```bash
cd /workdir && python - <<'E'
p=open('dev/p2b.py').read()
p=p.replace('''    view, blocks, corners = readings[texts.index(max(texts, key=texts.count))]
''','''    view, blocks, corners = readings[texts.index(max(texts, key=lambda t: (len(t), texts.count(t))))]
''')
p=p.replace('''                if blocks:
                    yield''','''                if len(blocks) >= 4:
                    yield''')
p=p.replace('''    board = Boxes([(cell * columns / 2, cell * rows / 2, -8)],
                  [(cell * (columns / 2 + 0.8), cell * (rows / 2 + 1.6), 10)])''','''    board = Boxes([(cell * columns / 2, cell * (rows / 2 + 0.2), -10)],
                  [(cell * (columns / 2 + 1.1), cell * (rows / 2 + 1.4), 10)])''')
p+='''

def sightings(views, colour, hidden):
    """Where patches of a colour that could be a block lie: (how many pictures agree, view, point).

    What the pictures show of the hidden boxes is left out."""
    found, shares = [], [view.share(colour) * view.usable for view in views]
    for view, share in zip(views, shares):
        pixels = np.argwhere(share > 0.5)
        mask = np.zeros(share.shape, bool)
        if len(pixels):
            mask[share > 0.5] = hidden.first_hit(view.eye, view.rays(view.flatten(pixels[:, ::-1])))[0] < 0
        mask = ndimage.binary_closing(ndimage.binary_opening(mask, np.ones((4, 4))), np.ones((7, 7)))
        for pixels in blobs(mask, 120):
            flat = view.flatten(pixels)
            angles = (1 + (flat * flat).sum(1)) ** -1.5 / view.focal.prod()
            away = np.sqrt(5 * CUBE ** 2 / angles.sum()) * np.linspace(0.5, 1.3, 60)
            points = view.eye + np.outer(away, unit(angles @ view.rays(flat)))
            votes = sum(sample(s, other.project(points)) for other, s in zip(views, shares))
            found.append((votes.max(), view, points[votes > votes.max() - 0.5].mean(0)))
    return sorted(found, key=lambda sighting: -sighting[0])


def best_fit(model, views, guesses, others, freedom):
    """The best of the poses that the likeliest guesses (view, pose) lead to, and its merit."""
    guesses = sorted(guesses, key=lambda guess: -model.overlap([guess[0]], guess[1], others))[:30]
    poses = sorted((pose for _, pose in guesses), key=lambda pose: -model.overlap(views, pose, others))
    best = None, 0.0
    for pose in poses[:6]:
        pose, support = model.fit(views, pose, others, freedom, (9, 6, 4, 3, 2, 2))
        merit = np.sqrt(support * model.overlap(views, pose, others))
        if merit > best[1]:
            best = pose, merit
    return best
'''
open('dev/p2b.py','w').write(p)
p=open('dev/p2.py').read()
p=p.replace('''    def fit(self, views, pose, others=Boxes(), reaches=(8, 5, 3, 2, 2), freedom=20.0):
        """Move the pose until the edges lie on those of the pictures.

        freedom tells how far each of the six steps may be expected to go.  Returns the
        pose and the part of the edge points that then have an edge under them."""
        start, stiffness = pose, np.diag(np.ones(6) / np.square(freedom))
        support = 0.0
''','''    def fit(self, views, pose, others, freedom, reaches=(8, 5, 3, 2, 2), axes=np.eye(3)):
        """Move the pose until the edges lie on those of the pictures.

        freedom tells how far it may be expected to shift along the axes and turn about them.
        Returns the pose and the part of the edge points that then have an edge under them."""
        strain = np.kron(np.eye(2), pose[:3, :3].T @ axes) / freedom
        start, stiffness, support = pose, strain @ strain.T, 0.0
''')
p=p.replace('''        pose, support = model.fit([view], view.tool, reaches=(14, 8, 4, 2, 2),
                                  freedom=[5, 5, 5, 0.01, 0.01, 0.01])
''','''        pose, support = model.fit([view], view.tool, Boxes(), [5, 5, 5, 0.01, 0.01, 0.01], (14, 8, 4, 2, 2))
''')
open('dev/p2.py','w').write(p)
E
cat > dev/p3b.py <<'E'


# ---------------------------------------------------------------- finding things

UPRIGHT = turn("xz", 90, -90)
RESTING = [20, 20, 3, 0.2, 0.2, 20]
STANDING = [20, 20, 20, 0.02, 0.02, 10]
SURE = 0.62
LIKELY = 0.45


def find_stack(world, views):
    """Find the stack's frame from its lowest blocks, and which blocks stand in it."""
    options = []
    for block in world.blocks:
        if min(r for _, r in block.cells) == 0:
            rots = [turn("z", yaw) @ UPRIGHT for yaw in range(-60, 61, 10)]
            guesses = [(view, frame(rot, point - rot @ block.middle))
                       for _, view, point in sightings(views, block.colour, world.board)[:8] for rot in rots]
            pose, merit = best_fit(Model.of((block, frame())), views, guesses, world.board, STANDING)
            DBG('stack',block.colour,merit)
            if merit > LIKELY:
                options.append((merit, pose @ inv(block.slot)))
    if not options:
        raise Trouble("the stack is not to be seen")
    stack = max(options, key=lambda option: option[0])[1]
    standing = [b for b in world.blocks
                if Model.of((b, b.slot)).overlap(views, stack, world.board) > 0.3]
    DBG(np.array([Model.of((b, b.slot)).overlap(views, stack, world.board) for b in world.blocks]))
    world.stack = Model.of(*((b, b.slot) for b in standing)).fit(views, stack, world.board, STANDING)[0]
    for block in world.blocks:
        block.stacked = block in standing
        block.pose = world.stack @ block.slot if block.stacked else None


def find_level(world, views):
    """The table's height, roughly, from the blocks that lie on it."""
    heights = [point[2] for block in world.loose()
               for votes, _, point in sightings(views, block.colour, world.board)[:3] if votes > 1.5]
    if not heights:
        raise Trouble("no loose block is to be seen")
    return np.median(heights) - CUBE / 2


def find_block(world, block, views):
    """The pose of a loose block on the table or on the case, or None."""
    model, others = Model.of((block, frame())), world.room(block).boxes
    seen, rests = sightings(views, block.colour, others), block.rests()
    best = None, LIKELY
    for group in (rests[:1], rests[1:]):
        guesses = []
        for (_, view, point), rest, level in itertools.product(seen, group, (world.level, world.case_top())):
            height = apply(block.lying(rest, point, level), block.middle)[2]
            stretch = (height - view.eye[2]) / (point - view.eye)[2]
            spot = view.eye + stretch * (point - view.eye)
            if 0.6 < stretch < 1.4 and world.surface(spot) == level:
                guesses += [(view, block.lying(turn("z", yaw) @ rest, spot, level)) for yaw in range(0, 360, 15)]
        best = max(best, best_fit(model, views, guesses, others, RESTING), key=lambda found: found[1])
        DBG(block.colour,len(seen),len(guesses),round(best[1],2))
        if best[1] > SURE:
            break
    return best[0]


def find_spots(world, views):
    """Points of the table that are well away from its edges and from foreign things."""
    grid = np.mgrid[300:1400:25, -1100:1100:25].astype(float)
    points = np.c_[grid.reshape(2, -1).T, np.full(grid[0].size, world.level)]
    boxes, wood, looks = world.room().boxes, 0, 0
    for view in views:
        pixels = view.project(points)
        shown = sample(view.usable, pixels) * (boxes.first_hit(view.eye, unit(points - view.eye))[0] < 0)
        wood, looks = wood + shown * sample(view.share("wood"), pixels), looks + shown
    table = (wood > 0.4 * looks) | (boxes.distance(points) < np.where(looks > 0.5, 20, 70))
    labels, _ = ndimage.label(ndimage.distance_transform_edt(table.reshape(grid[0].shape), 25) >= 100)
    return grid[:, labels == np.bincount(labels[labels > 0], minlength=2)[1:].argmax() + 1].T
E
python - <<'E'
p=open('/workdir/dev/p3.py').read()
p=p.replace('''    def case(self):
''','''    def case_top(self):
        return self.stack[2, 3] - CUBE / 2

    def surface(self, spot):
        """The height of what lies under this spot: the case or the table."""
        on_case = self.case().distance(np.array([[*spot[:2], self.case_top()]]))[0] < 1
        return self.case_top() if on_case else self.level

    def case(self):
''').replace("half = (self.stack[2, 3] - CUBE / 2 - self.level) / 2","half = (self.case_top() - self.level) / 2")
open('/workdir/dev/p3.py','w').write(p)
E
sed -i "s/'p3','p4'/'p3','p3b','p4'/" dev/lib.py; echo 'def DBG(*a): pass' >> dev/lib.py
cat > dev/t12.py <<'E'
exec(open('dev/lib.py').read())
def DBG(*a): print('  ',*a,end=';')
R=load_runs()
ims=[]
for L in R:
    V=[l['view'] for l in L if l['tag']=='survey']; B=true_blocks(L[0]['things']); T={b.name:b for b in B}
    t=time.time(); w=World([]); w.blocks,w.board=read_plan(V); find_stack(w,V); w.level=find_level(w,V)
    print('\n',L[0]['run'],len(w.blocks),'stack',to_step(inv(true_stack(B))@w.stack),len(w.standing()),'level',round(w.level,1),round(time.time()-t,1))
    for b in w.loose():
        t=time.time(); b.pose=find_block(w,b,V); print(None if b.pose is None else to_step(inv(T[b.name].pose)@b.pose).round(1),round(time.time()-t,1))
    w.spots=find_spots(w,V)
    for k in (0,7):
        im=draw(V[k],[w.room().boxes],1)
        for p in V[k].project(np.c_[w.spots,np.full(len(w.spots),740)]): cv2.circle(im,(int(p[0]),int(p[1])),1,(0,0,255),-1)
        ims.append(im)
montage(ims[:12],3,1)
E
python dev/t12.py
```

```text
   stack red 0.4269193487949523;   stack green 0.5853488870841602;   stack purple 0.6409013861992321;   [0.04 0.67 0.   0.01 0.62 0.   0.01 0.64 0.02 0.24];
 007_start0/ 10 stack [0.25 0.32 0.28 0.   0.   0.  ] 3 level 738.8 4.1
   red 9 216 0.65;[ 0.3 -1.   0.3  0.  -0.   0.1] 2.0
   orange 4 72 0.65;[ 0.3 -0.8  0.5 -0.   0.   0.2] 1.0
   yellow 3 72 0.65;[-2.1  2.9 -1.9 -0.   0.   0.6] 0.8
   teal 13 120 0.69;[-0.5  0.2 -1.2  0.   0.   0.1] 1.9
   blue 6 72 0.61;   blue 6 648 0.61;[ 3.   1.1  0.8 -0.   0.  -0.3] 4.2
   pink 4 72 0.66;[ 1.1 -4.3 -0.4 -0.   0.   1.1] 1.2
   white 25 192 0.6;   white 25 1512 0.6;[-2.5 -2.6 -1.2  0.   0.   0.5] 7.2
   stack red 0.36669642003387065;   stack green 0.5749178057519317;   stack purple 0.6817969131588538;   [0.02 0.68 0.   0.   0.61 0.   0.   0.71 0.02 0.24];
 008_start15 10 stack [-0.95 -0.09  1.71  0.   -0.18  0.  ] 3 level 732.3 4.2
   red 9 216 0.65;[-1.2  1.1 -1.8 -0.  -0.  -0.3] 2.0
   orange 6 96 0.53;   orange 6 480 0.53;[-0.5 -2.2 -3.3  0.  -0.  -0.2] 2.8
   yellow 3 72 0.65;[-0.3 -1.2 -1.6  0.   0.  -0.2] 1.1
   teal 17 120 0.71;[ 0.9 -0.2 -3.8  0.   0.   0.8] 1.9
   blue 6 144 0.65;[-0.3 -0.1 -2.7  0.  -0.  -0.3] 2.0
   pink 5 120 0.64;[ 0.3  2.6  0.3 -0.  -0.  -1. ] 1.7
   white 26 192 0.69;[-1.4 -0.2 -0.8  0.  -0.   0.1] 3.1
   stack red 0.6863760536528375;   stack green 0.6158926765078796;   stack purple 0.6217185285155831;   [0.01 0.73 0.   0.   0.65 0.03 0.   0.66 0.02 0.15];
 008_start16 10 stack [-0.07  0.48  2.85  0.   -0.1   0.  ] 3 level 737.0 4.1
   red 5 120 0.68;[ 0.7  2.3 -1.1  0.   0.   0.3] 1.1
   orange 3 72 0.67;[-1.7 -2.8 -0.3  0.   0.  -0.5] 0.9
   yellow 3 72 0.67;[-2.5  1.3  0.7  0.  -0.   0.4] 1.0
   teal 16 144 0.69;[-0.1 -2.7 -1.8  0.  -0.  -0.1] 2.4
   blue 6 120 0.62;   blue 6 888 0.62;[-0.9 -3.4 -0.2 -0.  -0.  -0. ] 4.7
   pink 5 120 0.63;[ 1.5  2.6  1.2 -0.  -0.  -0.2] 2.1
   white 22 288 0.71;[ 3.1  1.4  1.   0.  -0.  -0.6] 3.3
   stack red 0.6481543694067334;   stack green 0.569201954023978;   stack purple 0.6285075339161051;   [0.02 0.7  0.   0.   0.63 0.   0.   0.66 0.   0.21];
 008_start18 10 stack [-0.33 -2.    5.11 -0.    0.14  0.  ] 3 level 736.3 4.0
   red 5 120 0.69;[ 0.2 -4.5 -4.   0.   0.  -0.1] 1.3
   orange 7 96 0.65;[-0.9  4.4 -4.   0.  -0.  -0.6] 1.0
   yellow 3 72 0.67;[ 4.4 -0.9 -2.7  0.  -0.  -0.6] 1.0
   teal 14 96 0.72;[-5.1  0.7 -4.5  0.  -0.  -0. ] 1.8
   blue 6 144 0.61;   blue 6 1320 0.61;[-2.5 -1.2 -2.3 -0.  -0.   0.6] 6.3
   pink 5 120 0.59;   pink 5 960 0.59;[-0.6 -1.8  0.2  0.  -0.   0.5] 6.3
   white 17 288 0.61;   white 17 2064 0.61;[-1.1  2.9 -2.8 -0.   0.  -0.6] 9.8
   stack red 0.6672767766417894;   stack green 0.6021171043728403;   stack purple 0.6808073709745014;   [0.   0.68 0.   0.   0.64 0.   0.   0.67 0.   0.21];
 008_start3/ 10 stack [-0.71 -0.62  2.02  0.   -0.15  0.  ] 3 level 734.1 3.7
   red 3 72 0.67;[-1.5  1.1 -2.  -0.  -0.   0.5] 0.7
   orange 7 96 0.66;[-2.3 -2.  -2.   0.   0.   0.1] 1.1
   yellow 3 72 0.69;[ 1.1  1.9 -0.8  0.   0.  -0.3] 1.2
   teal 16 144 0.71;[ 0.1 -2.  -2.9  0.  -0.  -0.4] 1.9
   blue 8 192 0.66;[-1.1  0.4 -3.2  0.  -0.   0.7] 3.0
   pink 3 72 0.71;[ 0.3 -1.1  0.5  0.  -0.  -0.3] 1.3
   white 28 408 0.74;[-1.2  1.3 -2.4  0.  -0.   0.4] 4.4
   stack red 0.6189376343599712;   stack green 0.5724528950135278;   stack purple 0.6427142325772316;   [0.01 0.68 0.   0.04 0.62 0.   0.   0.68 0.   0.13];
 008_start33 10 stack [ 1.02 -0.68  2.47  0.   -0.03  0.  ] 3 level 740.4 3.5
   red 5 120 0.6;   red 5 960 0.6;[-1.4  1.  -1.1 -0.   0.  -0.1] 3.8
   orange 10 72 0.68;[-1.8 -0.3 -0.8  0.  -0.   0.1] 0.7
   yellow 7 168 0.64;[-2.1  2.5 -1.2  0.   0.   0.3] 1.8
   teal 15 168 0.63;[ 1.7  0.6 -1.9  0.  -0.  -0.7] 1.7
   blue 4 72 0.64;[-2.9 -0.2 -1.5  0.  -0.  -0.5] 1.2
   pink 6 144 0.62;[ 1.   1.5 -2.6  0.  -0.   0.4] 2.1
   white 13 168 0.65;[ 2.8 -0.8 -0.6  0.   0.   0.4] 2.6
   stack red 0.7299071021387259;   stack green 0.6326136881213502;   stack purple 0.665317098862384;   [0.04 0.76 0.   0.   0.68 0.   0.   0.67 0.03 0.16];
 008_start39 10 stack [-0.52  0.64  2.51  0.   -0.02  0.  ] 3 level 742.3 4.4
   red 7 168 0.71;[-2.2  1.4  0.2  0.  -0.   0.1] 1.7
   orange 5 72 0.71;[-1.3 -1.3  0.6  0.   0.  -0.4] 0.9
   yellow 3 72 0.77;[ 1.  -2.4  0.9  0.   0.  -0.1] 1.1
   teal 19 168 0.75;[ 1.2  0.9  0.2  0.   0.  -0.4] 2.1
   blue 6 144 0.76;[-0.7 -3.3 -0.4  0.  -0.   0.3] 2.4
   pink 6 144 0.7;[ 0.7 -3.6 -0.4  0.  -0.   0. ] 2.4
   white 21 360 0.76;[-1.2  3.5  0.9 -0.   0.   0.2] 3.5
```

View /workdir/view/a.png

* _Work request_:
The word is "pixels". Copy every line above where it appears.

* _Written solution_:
        pixels = np.argwhere(share > 0.5)
        if len(pixels):
            mask[share > 0.5] = hidden.first_hit(view.eye, view.rays(view.flatten(pixels[:, ::-1])))[0] < 0
        for pixels in blobs(mask, 120):
            flat = view.flatten(pixels)
        pixels = view.project(points)
        shown = sample(view.usable, pixels) * (boxes.first_hit(view.eye, unit(points - view.eye))[0] < 0)
        wood, looks = wood + shown * sample(view.share("wood"), pixels), looks + shown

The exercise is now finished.